While members of other racial groups may face similar challenges, Frederick suggested, “It’s more dramatic with African-American men.


“There are a couple of reasons we’re seeing at Howard University,” he continued. “Our incoming freshmen, our black men who are coming in, are scoring higher on their standardized tests. As a result, they’re getting into fields that would require strong math performance, such as finance and accounting. They’re doing that instead of disciplines that would lead to medicine. They’re more likely to go the Wall Street route. We have to do a better job of trying to attract them to medicine. They clearly have the academic aptitude.”

Frederick explained that the lack of black male doctors could have a negative effect on those in some communities: “Not having physicians with whom patients can connect can have a dramatic effect on their health.” Studies have shown that people often feel more comfortable discussing their health when they can relate to their doctors. Oftentimes, that means seeing a professional of the same race.


There are also lingering trust issues that many blacks have had since the Tuskegee experiment (1932-1972), in which black men were purposely infected with syphilis for medical research.

“Tuskegee has left a long-lasting impression. Signing up African Americans in clinical research is already a difficult thing to do. It becomes more difficult if you have fewer African-American physicians. It can have really dramatic effects in terms of overall health for certain communities,” Frederick said.

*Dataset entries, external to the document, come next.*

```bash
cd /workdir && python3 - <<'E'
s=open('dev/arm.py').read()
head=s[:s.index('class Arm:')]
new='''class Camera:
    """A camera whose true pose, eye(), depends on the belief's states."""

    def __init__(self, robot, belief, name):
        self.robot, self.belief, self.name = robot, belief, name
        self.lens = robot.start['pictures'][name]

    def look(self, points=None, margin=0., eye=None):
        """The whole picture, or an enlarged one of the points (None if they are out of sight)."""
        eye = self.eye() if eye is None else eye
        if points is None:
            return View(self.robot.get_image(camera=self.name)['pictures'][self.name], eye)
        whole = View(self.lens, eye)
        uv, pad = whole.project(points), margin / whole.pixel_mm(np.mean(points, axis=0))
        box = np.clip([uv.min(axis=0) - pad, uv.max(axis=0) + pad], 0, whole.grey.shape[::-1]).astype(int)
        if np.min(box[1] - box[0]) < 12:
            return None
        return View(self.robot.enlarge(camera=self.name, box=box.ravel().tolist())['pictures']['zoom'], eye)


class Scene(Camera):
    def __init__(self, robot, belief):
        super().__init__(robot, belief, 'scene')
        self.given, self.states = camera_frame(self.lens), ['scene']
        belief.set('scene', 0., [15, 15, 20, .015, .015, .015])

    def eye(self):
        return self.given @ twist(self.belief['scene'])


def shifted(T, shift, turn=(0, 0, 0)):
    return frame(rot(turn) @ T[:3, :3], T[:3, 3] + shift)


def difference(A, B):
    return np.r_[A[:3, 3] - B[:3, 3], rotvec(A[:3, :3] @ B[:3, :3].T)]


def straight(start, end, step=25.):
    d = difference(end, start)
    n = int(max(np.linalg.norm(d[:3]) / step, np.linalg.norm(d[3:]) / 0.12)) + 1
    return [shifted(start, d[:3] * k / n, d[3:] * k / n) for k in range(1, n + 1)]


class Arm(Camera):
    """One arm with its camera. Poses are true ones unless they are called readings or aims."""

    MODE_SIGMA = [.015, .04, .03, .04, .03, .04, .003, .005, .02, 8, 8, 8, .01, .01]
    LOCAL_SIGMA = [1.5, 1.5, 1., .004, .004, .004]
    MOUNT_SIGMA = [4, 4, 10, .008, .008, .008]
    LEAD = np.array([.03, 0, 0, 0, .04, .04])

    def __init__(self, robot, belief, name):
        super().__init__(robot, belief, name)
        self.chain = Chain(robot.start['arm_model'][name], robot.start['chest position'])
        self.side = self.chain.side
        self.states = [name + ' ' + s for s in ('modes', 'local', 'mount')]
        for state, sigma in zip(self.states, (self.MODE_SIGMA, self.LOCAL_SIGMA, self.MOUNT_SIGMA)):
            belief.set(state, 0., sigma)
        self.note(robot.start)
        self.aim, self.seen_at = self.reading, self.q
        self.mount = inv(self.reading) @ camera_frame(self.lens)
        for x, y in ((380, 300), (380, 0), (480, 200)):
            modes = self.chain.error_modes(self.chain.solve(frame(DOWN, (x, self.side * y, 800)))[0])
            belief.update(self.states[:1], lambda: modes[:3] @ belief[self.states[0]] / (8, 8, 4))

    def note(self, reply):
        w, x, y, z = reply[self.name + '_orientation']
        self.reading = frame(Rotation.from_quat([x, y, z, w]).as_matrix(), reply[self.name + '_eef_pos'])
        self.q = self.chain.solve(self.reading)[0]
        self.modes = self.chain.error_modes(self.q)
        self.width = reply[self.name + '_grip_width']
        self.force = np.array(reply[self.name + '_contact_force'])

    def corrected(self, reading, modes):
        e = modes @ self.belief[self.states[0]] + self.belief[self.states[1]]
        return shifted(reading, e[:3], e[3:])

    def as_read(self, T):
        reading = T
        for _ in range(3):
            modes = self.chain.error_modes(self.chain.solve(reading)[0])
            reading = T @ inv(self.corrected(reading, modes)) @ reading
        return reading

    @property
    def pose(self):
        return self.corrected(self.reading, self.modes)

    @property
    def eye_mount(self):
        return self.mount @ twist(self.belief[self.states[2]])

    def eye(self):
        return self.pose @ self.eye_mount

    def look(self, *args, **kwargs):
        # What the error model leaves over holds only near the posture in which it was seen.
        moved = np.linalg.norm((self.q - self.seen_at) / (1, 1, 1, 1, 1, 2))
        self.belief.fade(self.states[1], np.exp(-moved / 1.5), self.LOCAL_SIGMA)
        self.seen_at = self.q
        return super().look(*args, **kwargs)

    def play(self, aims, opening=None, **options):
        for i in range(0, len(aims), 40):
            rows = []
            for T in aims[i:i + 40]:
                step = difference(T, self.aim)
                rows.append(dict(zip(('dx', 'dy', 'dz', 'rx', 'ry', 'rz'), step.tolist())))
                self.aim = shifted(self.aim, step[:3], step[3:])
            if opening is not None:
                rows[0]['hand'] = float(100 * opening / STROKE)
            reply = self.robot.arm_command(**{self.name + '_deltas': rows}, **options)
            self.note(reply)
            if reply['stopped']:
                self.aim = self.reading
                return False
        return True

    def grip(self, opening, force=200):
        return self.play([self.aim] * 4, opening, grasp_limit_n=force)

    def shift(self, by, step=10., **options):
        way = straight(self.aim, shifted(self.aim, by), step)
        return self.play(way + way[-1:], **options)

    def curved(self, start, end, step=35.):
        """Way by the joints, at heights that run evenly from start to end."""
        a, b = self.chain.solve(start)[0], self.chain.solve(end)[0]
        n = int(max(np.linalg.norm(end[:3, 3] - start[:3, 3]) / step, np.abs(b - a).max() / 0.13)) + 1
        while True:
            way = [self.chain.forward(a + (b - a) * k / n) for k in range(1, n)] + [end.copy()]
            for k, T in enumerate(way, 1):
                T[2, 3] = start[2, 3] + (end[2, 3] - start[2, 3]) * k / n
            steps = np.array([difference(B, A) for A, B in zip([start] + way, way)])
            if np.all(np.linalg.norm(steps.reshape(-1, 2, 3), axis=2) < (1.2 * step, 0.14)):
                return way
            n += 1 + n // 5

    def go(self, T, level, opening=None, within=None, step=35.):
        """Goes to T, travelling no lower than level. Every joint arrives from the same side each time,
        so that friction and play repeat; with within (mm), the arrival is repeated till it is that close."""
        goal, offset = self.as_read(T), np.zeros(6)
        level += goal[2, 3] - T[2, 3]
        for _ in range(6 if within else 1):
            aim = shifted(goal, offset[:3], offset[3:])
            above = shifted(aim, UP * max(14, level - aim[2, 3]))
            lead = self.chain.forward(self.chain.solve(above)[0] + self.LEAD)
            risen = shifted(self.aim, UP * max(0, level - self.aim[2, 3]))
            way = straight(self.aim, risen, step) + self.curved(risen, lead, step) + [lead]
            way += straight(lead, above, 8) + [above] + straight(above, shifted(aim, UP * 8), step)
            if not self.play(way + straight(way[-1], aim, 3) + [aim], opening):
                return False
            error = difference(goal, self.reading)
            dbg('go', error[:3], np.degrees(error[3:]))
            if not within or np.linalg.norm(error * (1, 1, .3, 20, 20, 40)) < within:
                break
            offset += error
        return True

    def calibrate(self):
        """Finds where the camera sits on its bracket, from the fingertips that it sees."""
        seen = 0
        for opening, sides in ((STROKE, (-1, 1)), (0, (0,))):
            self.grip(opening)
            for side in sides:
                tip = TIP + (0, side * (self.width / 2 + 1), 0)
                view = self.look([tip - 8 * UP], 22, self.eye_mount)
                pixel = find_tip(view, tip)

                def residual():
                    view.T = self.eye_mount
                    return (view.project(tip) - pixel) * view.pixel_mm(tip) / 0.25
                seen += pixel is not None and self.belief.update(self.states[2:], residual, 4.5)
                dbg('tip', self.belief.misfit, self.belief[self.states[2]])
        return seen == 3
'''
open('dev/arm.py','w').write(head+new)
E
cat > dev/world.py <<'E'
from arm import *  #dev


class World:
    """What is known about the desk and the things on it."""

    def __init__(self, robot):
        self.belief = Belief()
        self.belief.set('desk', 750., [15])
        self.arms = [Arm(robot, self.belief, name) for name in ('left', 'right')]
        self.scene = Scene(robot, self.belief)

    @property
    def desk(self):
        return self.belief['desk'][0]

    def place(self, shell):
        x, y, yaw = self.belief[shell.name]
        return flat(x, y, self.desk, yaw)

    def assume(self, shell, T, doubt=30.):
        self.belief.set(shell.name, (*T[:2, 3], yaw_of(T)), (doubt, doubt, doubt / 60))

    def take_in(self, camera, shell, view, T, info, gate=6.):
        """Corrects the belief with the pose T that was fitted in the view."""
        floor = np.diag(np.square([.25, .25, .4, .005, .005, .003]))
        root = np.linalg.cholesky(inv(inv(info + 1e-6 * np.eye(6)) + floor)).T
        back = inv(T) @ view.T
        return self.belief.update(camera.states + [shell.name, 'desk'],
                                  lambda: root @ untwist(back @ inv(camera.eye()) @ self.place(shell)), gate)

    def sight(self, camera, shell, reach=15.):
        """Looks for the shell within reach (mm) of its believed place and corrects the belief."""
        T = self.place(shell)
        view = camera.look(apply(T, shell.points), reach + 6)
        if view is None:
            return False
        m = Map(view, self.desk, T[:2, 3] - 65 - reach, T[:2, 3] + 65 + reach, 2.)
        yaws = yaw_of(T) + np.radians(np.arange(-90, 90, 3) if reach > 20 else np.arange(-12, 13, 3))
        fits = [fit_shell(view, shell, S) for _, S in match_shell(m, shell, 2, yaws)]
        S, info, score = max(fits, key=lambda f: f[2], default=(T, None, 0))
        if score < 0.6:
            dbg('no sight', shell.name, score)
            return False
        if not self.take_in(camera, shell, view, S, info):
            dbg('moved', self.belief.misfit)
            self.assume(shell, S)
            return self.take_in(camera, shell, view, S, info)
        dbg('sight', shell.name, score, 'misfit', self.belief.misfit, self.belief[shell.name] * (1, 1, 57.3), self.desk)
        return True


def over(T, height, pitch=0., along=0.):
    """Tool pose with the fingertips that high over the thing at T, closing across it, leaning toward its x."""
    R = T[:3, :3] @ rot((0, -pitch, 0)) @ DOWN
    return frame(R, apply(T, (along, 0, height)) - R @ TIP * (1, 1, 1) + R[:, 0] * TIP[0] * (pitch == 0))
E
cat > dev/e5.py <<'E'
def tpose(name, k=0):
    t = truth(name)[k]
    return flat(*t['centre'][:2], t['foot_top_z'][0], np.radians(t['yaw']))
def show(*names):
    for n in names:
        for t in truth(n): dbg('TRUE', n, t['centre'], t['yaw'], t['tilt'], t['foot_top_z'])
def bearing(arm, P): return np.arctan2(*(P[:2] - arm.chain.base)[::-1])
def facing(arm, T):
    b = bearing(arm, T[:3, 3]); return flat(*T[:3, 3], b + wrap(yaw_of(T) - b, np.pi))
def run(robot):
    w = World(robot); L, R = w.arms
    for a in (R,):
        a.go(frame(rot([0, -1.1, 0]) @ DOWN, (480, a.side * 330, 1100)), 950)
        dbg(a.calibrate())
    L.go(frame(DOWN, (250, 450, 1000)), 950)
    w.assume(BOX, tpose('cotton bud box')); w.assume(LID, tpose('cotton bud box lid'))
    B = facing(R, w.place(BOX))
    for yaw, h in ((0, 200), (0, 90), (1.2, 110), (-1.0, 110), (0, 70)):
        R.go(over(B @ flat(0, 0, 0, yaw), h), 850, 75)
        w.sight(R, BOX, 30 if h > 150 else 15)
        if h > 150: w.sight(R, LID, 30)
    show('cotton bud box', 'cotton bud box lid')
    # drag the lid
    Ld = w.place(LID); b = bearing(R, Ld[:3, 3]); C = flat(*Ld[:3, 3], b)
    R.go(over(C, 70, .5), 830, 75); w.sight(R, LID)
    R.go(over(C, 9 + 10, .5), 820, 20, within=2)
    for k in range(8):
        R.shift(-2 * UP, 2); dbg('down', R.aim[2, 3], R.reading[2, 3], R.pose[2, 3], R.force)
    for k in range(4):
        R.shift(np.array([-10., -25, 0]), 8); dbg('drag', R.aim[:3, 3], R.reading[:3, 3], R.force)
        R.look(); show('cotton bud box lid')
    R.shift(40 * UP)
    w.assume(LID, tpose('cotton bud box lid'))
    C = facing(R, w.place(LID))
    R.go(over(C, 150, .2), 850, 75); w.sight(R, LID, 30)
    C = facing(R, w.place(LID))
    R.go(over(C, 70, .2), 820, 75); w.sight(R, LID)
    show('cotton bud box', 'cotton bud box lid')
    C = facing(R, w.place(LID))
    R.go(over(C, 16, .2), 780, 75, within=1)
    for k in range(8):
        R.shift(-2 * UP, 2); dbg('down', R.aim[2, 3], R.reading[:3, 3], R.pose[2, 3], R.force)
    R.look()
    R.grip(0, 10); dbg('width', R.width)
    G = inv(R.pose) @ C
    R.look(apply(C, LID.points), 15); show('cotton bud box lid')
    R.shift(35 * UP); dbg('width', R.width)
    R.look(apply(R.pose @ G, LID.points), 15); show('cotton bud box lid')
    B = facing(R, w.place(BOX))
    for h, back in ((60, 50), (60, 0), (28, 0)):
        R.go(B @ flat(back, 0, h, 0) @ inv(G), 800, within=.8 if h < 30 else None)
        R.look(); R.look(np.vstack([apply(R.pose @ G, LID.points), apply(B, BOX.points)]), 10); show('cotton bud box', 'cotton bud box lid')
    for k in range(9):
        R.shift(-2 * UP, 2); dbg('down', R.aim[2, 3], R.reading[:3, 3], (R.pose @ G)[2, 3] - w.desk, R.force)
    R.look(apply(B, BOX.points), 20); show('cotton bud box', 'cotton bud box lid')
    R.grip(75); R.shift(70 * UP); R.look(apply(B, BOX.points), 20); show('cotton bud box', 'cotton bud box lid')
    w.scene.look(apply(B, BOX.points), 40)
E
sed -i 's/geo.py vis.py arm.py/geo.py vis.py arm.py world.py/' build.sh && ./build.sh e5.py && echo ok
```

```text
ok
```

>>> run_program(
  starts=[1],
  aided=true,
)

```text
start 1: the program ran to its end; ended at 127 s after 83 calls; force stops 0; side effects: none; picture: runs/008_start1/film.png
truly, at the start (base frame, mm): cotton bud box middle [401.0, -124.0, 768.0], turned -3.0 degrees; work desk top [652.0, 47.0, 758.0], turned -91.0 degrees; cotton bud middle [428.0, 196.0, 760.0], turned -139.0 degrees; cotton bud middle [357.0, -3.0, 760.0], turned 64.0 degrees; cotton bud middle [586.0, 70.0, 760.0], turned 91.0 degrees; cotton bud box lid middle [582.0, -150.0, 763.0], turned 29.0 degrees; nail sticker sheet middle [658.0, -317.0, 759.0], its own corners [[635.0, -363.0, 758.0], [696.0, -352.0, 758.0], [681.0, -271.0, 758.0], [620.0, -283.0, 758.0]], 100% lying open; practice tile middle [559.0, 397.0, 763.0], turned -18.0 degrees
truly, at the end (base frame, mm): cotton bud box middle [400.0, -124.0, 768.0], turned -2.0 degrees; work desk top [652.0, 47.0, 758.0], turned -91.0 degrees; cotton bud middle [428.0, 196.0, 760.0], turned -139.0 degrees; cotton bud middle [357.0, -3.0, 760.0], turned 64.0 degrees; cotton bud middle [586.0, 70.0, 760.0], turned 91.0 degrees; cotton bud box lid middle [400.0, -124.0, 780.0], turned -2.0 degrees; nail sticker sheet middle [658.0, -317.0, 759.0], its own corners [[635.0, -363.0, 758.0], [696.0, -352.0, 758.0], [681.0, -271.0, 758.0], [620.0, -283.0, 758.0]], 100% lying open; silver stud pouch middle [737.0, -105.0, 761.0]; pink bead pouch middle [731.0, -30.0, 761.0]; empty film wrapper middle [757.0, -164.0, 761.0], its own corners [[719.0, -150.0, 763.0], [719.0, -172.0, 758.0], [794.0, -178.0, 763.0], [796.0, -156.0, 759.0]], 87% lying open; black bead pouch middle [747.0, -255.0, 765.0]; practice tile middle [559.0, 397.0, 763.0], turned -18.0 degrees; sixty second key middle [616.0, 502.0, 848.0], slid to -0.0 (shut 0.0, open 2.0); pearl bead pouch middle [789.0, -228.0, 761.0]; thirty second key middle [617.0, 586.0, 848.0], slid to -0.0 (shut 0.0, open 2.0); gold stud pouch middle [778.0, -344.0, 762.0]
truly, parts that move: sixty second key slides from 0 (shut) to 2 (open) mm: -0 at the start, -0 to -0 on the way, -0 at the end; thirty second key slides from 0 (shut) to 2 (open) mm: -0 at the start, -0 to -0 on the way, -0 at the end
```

The doctors and medical students interviewed for the study mentioned that resilience is a requirement to succeed in the challenging field, where black men also have to battle negative stereotypes and preconceived ideas about their professional opportunities.

Frederick said that mentorship—something that will likely decrease as fewer black male doctors are entering the field—will help younger aspiring doctors stay the course. A decline in the number of medical-school enrollees results in fewer physicians to encourage would-be doctors of tomorrow.


“Your pool for role models to get into the profession is decreasing,” noted Frederick, who said that the Howard University College of Medicine continues to produce great physicians, despite the challenges.

“If you put the opportunity in front of students and support them, they will go after it,” Frederick said. “We are committed to continuing to do that.”